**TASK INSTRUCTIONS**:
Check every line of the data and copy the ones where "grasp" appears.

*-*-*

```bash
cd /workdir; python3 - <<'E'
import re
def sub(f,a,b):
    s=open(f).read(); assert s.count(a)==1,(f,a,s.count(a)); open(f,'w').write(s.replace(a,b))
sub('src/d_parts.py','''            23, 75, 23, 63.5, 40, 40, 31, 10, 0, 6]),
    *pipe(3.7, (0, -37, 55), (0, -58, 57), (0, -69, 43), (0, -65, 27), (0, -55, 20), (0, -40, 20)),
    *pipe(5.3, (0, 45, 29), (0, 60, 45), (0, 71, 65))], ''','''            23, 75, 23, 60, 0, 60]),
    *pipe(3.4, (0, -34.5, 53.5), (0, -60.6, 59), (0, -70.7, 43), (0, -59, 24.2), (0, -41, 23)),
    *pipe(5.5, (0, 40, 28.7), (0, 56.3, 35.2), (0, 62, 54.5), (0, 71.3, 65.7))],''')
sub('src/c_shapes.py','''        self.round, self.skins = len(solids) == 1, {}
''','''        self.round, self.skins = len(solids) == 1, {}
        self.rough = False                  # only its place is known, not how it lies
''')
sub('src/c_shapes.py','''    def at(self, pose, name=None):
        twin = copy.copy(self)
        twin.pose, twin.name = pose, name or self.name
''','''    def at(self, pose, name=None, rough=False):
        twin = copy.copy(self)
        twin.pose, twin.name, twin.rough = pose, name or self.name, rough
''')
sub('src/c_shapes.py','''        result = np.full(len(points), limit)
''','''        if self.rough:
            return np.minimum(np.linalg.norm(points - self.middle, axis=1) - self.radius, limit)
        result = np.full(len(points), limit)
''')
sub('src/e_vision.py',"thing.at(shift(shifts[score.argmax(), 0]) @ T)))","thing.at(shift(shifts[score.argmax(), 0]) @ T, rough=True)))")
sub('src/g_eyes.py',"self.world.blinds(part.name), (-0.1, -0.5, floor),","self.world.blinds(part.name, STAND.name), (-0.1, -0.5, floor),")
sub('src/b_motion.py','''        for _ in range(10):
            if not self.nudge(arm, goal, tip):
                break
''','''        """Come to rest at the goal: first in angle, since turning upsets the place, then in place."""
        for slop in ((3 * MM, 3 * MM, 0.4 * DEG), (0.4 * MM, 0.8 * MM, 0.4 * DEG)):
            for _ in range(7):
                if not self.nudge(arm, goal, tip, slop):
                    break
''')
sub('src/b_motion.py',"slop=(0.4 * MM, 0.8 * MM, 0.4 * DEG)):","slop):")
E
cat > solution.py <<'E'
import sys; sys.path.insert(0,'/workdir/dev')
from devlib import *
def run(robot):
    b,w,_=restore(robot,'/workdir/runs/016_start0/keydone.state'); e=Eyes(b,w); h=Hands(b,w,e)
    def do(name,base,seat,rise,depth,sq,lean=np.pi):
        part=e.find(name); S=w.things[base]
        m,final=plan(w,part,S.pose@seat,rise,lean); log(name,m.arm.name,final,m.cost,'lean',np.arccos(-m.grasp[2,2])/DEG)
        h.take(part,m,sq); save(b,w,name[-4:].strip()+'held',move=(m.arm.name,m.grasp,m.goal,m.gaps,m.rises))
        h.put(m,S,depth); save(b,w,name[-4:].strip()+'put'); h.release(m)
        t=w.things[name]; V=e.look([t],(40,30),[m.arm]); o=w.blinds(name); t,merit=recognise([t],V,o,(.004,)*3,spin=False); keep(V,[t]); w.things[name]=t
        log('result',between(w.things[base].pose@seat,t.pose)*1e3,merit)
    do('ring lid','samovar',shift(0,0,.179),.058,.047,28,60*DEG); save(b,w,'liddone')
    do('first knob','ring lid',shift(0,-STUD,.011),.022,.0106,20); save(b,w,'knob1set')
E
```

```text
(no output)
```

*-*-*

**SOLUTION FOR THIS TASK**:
        m,final=plan(w,part,S.pose@seat,rise,lean); log(name,m.arm.name,final,m.cost,'lean',np.arccos(-m.grasp[2,2])/DEG)
        h.take(part,m,sq); save(b,w,name[-4:].strip()+'held',move=(m.arm.name,m.grasp,m.goal,m.gaps,m.rises))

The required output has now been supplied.